Wednesday, March 25, 2015

Out Of The Closet

Not THAT closet!

I realized recently - an annoying part of massive introspection - that I feel guilty for EVERYTHING I do. And that I am doing it wrong. They go hand in hand. And it occurred to me that although I suspected it, in observing the world, many people do not walk around with this kind of excessive guilt. They live their lives following their own scripts and are happy about it. Who knew?

When I was in Rockport in January, Joan said something to me that made me realize that not only was I loved, but liked. I have felt like the family failure for so long I could barely take it in. I feel like I have been hiding who I am and what I want because I was ashamed of not following the family formula for success - which has worked well for those who did. Ashamed of struggling. Ashamed of having no money and not being able to get a job. Ashamed for reaching higher when I have no business reaching higher because I am so low and not even supporting myself yet.

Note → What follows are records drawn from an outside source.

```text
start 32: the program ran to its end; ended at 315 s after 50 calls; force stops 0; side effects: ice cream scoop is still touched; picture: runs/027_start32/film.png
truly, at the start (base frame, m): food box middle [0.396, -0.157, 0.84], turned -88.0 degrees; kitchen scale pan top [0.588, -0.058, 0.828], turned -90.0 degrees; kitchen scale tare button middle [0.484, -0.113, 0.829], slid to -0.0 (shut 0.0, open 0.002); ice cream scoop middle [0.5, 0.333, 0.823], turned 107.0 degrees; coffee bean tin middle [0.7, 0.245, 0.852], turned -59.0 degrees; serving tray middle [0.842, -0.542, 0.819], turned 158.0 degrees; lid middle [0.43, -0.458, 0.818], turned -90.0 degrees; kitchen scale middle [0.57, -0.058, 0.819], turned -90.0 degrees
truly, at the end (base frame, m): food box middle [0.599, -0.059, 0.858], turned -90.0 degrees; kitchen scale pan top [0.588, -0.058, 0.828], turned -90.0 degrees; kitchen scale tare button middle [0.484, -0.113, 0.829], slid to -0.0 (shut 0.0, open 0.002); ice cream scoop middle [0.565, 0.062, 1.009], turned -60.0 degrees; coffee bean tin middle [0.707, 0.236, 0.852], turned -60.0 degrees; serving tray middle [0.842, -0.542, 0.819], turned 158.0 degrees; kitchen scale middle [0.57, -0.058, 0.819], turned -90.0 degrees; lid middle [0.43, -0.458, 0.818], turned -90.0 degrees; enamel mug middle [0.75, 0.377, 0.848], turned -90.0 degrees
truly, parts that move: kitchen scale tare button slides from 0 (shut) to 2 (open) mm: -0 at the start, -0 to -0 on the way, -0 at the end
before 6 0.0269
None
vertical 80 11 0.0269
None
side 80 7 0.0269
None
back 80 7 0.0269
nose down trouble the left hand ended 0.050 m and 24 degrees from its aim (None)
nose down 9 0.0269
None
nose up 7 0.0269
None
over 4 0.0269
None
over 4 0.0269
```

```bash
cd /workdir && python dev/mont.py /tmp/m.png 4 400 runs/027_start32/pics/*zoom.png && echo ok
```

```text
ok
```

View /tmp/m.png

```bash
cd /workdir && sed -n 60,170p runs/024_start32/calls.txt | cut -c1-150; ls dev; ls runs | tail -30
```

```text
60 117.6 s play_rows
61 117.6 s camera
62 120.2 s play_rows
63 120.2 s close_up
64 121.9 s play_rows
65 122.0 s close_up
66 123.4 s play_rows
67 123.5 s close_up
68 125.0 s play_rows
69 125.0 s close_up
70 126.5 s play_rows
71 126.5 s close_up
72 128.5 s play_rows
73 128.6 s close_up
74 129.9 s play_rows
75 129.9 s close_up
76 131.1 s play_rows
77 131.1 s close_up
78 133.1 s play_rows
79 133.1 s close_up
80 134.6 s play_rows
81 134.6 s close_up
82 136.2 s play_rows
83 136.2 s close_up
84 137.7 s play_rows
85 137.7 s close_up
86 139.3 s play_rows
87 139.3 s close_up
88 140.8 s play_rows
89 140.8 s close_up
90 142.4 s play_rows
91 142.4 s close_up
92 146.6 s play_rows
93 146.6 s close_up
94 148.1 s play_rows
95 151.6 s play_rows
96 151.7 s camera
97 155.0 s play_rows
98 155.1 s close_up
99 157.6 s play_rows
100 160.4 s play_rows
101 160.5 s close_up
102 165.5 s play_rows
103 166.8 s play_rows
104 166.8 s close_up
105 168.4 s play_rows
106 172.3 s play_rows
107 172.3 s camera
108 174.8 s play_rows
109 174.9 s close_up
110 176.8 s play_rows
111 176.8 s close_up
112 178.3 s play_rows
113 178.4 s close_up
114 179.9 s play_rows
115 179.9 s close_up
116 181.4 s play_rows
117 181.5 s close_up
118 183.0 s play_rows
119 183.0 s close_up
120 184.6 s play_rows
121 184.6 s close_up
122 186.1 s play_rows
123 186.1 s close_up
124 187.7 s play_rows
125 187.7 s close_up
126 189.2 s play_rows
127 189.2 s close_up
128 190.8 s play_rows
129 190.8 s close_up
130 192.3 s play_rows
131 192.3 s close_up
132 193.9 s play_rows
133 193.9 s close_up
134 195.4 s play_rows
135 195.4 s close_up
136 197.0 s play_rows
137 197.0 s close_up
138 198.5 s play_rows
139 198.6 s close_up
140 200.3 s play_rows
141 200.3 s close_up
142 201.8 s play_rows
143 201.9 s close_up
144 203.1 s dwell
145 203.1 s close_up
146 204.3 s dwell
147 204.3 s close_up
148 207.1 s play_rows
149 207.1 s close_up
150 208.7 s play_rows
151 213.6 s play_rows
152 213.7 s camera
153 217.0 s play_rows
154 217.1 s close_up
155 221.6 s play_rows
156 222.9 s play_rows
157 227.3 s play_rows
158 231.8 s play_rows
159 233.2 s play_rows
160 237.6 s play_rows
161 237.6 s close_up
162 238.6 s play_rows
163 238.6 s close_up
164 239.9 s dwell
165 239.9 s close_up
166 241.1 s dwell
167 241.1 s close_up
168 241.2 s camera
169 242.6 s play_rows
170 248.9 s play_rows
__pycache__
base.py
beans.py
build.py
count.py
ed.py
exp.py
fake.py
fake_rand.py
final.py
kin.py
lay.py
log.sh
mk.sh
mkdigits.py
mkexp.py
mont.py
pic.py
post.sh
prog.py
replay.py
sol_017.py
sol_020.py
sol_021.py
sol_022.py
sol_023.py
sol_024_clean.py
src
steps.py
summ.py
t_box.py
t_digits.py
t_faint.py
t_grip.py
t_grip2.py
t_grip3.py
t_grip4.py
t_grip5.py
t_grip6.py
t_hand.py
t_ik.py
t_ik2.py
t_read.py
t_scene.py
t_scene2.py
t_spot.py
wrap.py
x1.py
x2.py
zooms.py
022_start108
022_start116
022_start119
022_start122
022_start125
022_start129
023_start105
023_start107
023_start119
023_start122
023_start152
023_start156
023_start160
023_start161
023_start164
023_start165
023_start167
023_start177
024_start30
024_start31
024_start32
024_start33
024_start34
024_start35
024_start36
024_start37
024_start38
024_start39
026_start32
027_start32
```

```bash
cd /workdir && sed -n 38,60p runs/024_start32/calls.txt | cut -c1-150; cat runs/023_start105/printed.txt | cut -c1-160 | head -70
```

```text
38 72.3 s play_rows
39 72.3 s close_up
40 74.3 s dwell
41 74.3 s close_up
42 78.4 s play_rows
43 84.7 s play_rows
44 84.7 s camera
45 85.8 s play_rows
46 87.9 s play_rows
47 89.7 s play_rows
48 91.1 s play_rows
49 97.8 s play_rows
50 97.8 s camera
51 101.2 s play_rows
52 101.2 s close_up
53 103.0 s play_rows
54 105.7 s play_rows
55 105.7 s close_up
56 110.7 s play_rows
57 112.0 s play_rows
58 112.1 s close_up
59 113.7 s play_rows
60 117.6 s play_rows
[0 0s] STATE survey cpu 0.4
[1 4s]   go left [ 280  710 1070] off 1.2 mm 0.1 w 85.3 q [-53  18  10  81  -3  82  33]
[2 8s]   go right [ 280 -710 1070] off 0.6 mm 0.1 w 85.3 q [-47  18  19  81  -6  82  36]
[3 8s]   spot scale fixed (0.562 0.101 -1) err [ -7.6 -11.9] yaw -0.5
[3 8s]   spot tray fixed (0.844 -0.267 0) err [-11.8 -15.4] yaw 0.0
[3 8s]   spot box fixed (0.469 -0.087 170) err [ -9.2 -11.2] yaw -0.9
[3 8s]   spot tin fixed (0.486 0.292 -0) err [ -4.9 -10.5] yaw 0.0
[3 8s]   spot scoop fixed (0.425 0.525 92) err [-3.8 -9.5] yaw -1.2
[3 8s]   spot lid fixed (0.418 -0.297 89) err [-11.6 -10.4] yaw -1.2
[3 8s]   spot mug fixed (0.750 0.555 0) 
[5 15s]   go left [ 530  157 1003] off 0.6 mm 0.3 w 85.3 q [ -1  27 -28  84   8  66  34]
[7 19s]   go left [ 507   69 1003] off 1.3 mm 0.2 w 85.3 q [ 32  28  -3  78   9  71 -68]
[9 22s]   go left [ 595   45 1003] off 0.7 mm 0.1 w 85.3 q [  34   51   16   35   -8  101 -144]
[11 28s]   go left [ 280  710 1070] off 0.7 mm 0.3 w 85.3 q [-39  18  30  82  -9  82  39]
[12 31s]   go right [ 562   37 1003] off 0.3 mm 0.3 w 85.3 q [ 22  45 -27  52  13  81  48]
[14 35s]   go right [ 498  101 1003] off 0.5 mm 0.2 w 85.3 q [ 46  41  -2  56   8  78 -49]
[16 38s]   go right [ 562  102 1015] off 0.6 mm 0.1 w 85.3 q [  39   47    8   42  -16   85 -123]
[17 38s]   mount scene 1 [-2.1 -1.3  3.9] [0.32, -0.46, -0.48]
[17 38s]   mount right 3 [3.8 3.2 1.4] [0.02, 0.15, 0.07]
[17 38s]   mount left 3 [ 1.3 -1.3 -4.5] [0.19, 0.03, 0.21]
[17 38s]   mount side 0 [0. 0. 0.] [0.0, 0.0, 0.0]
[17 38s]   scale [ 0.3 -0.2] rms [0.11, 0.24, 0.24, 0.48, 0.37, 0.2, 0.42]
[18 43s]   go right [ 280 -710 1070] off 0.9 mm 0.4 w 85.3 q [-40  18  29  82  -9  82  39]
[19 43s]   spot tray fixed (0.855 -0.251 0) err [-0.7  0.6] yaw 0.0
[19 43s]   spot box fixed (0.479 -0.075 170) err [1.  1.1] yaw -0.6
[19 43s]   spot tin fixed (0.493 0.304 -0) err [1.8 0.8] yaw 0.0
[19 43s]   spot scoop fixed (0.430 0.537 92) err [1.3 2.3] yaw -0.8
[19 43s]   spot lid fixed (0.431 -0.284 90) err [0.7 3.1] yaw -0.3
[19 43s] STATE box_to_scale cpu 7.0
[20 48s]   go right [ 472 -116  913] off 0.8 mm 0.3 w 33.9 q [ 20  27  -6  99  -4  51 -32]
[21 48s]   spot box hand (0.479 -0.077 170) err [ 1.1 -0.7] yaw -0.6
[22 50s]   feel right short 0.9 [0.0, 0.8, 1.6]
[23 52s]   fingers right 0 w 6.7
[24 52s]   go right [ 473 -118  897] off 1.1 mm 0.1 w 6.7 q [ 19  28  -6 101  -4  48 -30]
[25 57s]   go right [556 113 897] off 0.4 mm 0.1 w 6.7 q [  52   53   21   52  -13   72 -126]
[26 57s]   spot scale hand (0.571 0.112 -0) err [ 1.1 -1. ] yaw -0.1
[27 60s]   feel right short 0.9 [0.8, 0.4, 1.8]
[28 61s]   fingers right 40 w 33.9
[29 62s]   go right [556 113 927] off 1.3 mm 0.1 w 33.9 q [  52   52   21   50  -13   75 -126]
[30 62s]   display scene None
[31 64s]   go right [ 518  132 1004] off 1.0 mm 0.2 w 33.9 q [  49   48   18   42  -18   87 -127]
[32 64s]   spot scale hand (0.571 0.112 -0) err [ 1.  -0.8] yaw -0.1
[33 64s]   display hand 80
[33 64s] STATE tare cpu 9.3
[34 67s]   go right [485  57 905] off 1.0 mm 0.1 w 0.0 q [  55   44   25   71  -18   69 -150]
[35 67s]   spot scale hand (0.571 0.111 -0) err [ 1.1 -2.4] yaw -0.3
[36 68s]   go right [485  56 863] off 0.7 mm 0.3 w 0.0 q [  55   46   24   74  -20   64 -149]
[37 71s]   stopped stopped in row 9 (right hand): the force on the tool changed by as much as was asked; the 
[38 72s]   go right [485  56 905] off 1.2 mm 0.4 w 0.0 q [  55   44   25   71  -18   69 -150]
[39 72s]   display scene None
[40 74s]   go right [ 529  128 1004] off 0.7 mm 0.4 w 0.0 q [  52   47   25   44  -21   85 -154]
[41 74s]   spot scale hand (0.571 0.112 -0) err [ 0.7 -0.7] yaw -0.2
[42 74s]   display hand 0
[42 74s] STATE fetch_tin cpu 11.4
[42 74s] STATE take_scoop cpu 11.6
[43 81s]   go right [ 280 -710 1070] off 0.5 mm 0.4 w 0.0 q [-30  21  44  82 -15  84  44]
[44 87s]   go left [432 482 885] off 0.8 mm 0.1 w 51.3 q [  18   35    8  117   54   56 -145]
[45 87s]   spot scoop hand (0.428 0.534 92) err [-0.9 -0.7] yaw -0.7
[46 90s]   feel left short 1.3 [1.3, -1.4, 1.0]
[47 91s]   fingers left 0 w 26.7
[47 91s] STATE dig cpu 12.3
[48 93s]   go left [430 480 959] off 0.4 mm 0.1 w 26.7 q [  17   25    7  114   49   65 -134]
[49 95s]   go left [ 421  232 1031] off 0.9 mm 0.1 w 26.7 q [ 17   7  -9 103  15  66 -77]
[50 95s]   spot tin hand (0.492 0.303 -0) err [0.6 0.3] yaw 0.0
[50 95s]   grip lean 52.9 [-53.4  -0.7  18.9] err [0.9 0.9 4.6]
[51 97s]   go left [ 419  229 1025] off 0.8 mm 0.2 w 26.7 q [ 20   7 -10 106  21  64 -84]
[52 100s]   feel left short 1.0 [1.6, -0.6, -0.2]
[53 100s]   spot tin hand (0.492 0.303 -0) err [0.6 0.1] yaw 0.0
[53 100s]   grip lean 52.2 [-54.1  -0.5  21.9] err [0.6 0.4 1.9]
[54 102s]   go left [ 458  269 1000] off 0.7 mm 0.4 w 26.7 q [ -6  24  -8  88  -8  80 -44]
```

Well, with all of that I decided I needed to come clean. I am following my own path. As long as I remember I have wanted to invest in real estate. Tom and I looked into it, but were really confused about what to do. When everyone was rich, we did jump in, but the wrong way and with disastrous results. So the sensible thing would be to walk away. And then what? I need something for myself. I need something that can actually support me and I am determined to do this right this time.

For a few years I have been actively pursuing this goal. Mainly in networking and learning. The most valuable resource I have found has been InvestClub for Women out of Orange County. I have plugged in there and joined their Mastermind group and it is a fantastic place for support, education, contacts and direction. And there is FINALLY a local group of investors who do fix and flipping here in Temecula whose meetings are FREE, so even better.

My focus is on wholesaling. I have gotten my feet wet and last year I co-wholesaled (I don't suppose wholesold would be right?) a house and got a small payment for that. Yay. Since then, partly due to my own fears, I have come close but not quite there. I will get this right.

In this last year I have worked my ass off on trying to get my mental game right. I have some real issues with charging for my services - accepting money I have earned. I am great with volunteer stuff, but awful asking to get paid. It is an issue. And I need to conquer it. Getting there.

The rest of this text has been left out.